The innervation of the camel epididymis was studied in 26 apparently healthy, sexually mature animals aged between 4 and 12 years. The material was collected during the different seasons of the year. Generally, five samples were taken from each epididymis. To demonstrate the general innervation pattern, immunohistochemical reactions to protein gene product-9.5, neurofilaments and neuron-specific enolase were used, in addition to acetylcholinesterase histochemistry. The nerve supply of the epididymis comes from two sources: (1) The majority of fibers come from the N. spermaticus inferior and accompany the deferent duct. (2) Another contribution stems from the N. spermaticus superior and enters the head region of the epididymis. From the exterior, the nerves penetrate the capsule of the organ to reach the interductular connective tissue. The terminal ramifications are observed directly within the wall of the duct and the wall of the epididymal arteries. The veins of the camel epididymis are not innervated. In the wall of the ductus epididymidis, the nerve fibers form plexuses at the subepithelial level and in the muscular coat. The amount of nerve fibers increases from the head to the tail, paralleling an increase in the intrinsic musculature. The intramural and interductular innervation of epididymal body and tail shows clear seasonal variations: More fibers and stronger reactions are observed during the winter season; the lowest density and the weakest reactions occur during the summer season. All epididymal nerves of the camel are unmyelinated. The majority of the intramural fibers and all in the arterial wall represent postjunctional sympathetic axons, but in the intramural plexuses of the duct a considerable number of cholinergic fibers are also present. Neuropeptide Y is the most frequent peptidergic transmitter and generally co-localized with dopamine-beta-hydroxylase in the sympathetic axons. Vasoactive intestinal polypeptide has a distribution similar to that of the cholinergic fibers. Calcitonin gene-related peptide-positive axons occur in moderate numbers, but never in the arterial innervation. Together with the relatively rare substance P-containing fibers, the calcitonin gene-related peptide-positive axons seem to represent the only sensory nerves in the camel epididymis.

Immunohistochemical investigations of the autonomous nerve distribution in the testis of the camel (Camelus dromedarius).

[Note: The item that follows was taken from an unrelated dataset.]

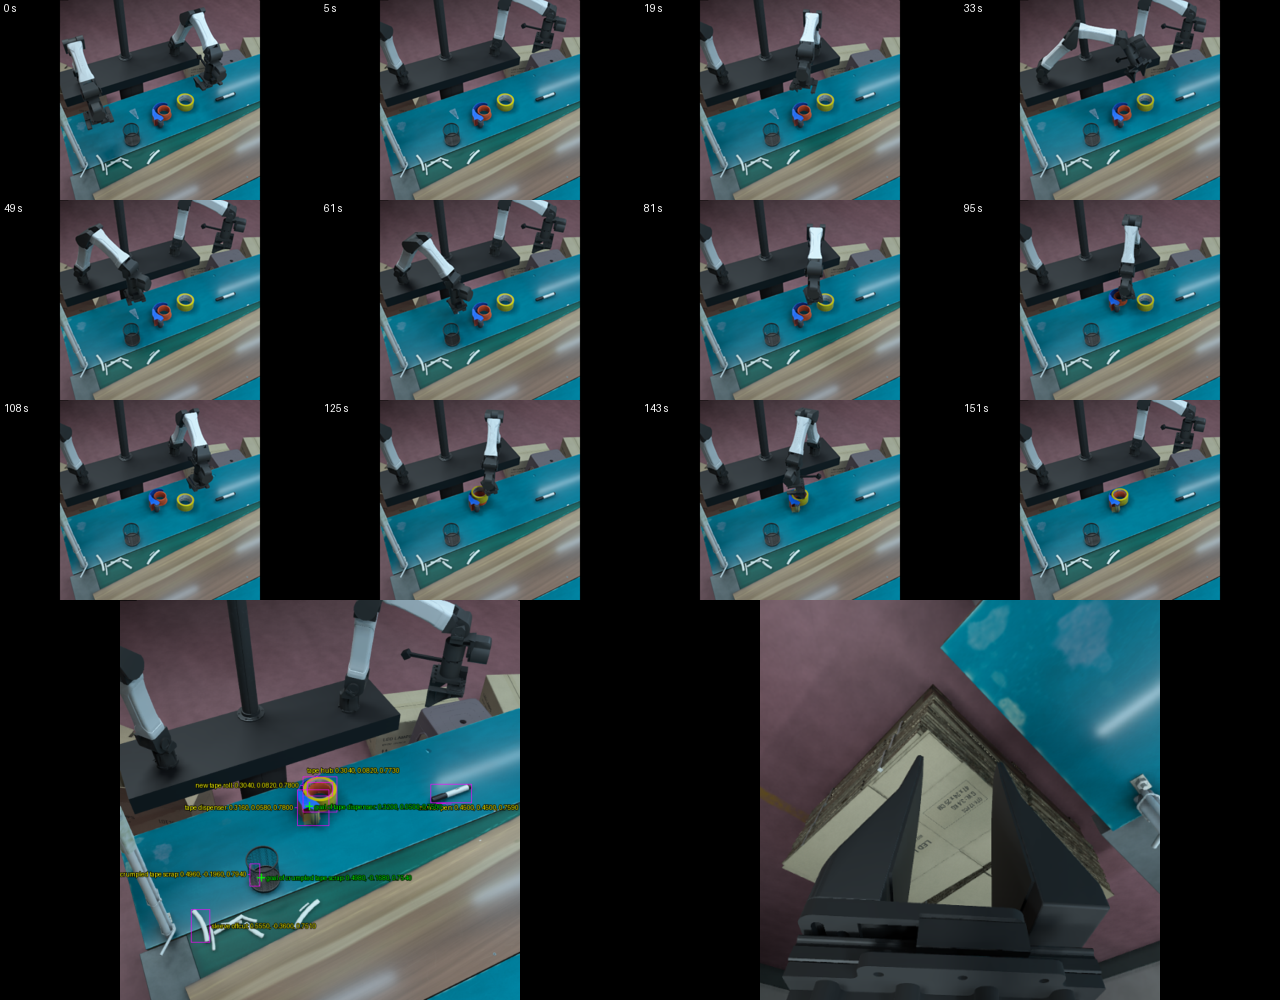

The distribution of autonomous nerves in the testis of the camel was studied by immunohistochemical methods. A total of 26 testes was collected during the different seasons of the year. As pan-neuronal markers, antibodies to protein gene product 9.5 and to neurofilaments are superior to antibodies against neuron-specific enolase and acetylcholinesterase histochemistry for the description of the nerves in the camel testis. Testicular nerves reach the camel testis by three access-routes as (1) funicular contribution, (2) mesorchial contribution and (3) as caudal contribution. The main target for testicular nerves is the arterial vascular tree of the organ, whereas all veins of testis and pampiniform plexus are devoid of any innervation in the camel. In the wall of the arteries, the nerves form a plexus at the media-adventitia border. The density of the arterial plexuses increases along the vascular tree: smaller septal and mediastinal arteries are better innervated than albugineal arteries and the latter better than the A. testicularis. The nerves in the septula testis, in the mediastinum and between the Leydig cells show clear seasonal changes, being particularly abundant in autumn and particularly scarce in spring. The nerves that reach the camel testis are unmyelinated and represent in the vast majority postjunctional sympathetic neurons. Cholinergic fibers are absent in the camel testis. Neuropeptide Y is the dominating peptidergic transmitter in the testicular nerves and colocalized with noradrenaline in the same axons. Vasoactive intestinal polypeptide-containing fibers reach the camel testis exclusively as parts of the caudal nervous contribution via the ligamentous bridge between testis and epididymal tail and are restricted to the caudal pole of the testis. Calcitonin gene-related peptide-positive axons are not frequent in the camel testis; nevertheless, they seem to be the most important sensory pathway of this organ.